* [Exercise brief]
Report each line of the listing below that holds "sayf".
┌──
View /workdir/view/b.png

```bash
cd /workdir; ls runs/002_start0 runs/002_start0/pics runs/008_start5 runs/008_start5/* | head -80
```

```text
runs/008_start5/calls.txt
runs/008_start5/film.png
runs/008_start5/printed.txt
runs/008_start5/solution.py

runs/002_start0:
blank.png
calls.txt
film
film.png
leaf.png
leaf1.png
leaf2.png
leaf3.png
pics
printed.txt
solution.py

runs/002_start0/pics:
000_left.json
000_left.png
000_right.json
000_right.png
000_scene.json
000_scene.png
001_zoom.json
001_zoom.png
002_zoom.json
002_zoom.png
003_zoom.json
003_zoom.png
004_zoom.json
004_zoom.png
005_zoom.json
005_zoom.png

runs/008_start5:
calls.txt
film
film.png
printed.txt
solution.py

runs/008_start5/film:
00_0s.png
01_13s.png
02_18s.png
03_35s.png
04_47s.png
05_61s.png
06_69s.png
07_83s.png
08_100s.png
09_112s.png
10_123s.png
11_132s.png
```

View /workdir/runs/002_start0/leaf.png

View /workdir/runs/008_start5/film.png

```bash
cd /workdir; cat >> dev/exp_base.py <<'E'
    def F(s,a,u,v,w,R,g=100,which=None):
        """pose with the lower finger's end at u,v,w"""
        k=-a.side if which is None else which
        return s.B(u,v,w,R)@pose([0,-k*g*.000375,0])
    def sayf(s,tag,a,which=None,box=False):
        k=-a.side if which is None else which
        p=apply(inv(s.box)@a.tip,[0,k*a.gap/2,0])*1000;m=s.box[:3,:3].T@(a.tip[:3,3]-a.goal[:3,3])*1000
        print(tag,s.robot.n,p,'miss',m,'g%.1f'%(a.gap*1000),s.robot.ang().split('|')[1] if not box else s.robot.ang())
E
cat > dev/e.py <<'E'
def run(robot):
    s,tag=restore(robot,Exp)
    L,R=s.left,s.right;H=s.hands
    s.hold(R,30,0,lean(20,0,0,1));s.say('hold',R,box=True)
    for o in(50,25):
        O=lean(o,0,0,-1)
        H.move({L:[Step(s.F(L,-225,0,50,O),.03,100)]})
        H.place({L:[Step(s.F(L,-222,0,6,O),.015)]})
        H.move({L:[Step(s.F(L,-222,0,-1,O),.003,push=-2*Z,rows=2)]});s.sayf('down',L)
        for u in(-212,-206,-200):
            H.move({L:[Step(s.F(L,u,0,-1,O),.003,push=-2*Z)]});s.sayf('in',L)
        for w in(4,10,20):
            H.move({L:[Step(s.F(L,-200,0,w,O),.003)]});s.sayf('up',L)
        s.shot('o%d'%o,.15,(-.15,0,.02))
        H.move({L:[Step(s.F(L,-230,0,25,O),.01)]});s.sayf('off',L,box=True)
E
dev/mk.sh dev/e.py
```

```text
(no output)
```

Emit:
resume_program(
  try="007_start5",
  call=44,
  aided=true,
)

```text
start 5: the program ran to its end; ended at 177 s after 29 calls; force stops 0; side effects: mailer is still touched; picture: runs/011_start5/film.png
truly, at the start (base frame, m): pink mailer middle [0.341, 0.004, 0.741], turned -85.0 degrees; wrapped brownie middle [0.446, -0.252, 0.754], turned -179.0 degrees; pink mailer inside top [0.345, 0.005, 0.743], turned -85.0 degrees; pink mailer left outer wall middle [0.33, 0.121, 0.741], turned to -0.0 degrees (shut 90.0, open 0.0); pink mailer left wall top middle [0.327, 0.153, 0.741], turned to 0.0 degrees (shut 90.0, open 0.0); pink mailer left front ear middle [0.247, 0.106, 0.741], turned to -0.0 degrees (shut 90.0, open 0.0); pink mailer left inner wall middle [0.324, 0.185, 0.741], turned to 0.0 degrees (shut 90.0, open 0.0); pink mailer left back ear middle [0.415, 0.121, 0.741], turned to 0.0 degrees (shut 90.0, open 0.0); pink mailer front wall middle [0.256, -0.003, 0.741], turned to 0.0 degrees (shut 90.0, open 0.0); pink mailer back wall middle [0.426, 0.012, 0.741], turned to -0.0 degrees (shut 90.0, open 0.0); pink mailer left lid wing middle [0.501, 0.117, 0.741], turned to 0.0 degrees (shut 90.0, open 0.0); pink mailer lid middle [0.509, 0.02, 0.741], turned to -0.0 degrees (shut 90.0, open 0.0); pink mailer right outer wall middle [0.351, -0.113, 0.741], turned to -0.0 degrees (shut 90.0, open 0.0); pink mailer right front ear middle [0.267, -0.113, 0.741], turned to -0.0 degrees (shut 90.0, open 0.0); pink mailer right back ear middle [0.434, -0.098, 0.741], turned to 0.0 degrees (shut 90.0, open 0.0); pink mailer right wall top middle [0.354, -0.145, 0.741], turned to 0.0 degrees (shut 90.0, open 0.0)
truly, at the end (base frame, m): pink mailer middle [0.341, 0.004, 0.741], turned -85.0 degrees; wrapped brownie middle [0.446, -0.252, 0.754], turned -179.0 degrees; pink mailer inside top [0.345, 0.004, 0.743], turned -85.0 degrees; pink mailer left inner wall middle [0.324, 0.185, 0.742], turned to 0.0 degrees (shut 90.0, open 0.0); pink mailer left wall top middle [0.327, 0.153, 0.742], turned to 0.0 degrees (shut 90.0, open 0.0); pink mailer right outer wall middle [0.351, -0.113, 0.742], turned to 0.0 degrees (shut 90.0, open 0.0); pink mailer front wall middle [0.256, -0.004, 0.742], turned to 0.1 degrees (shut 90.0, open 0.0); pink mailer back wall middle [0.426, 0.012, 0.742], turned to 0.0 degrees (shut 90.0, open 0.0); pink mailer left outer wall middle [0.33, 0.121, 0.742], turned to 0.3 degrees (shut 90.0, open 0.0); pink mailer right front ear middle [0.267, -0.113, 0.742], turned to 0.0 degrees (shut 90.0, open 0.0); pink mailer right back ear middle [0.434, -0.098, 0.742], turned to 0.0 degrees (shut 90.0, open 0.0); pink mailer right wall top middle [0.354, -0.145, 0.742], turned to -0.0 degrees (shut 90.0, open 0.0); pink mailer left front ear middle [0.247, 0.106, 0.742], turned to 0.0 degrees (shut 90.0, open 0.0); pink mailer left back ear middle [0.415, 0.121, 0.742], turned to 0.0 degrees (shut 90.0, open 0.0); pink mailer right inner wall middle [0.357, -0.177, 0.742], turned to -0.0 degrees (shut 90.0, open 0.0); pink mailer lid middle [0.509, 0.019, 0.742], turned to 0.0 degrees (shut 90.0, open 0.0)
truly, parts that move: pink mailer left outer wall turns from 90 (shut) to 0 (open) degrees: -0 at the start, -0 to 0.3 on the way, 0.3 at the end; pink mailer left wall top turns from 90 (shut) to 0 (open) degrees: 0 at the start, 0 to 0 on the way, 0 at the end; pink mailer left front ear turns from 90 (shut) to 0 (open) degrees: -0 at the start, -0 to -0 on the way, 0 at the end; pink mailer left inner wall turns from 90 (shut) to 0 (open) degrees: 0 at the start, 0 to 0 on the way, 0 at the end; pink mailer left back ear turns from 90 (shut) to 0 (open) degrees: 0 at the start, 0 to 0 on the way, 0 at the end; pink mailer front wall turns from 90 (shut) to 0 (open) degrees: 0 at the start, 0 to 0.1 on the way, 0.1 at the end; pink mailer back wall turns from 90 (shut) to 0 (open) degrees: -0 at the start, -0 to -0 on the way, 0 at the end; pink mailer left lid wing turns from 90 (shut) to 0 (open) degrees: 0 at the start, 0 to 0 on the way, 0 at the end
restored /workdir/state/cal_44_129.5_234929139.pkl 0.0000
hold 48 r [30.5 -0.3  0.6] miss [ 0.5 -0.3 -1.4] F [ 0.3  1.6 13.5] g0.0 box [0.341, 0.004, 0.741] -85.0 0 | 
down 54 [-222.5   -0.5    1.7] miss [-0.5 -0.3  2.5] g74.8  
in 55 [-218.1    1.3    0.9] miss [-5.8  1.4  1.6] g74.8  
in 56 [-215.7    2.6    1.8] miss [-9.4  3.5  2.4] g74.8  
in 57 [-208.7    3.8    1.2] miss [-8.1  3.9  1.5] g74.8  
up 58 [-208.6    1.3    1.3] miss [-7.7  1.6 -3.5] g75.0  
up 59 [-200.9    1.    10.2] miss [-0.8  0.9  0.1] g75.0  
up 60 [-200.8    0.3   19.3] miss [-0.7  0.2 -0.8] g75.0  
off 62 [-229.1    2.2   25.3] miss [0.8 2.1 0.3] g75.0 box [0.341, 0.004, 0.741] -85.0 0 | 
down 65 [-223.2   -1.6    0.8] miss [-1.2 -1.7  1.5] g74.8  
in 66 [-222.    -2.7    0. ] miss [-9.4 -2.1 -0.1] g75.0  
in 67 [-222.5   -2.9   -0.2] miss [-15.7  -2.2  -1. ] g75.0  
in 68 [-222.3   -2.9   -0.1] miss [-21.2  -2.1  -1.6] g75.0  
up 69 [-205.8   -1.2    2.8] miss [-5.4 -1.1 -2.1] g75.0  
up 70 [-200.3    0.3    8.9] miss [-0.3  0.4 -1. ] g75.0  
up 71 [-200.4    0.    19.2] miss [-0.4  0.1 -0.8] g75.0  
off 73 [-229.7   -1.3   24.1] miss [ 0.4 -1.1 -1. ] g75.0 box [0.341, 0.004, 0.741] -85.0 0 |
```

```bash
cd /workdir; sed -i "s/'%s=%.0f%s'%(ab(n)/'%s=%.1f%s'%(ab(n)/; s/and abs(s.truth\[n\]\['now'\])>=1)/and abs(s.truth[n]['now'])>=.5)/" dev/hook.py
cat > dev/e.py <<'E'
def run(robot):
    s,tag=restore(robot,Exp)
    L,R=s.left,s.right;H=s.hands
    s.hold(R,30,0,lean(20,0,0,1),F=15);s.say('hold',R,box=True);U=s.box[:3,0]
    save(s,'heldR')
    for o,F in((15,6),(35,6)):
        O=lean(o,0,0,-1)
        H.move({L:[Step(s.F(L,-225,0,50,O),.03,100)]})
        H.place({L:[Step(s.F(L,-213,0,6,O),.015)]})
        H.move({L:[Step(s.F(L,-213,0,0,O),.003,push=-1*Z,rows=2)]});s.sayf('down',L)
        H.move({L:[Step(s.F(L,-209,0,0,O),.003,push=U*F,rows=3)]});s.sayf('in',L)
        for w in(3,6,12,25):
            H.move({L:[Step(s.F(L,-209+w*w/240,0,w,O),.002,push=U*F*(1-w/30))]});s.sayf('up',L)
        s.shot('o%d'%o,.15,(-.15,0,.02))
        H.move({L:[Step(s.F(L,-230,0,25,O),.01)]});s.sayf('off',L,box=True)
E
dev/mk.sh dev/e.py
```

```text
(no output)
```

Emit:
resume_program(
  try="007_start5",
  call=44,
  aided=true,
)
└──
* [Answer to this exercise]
    def sayf(s,tag,a,which=None,box=False):
        H.move({L:[Step(s.F(L,-222,0,-1,O),.003,push=-2*Z,rows=2)]});s.sayf('down',L)
            H.move({L:[Step(s.F(L,u,0,-1,O),.003,push=-2*Z)]});s.sayf('in',L)
            H.move({L:[Step(s.F(L,-200,0,w,O),.003)]});s.sayf('up',L)
        H.move({L:[Step(s.F(L,-230,0,25,O),.01)]});s.sayf('off',L,box=True)
        H.move({L:[Step(s.F(L,-213,0,0,O),.003,push=-1*Z,rows=2)]});s.sayf('down',L)
        H.move({L:[Step(s.F(L,-209,0,0,O),.003,push=U*F,rows=3)]});s.sayf('in',L)
            H.move({L:[Step(s.F(L,-209+w*w/240,0,w,O),.002,push=U*F*(1-w/30))]});s.sayf('up',L)
        H.move({L:[Step(s.F(L,-230,0,25,O),.01)]});s.sayf('off',L,box=True)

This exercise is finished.